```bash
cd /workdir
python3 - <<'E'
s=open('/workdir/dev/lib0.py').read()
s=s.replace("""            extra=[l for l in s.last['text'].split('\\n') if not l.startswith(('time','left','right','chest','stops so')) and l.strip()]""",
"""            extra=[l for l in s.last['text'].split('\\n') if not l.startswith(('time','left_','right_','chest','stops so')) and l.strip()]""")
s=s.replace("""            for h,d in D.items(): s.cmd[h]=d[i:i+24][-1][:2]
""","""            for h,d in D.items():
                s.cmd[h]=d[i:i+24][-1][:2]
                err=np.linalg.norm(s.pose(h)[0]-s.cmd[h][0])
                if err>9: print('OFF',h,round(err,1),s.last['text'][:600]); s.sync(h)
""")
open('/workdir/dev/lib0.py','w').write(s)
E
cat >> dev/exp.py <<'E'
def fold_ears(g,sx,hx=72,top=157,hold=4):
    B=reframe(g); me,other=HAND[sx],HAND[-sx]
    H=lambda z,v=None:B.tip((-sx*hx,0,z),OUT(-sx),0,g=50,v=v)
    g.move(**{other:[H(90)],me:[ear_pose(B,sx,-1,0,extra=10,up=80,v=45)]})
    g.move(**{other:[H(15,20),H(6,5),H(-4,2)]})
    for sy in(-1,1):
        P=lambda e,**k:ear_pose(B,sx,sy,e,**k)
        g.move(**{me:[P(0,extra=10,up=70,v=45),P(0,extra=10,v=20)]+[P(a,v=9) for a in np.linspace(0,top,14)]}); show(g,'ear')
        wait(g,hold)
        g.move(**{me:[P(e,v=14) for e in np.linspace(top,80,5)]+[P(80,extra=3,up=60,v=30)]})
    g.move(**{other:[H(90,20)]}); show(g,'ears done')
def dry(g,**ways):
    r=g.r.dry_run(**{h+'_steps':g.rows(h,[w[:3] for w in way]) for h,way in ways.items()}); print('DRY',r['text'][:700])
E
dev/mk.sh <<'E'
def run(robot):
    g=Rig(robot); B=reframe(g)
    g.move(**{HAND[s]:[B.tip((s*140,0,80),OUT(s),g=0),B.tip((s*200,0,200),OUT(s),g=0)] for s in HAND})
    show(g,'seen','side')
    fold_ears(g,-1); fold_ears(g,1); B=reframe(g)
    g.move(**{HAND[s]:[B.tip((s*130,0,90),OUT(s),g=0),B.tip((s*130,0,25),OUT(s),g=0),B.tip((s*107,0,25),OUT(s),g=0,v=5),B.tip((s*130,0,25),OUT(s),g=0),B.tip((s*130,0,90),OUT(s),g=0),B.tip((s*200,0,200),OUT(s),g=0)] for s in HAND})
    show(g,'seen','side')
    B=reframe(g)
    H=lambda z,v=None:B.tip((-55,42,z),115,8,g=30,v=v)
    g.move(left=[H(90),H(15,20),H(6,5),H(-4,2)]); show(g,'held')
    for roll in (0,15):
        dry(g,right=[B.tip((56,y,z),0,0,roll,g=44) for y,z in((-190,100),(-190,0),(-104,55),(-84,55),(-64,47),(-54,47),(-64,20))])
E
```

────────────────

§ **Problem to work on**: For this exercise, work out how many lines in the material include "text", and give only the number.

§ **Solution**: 4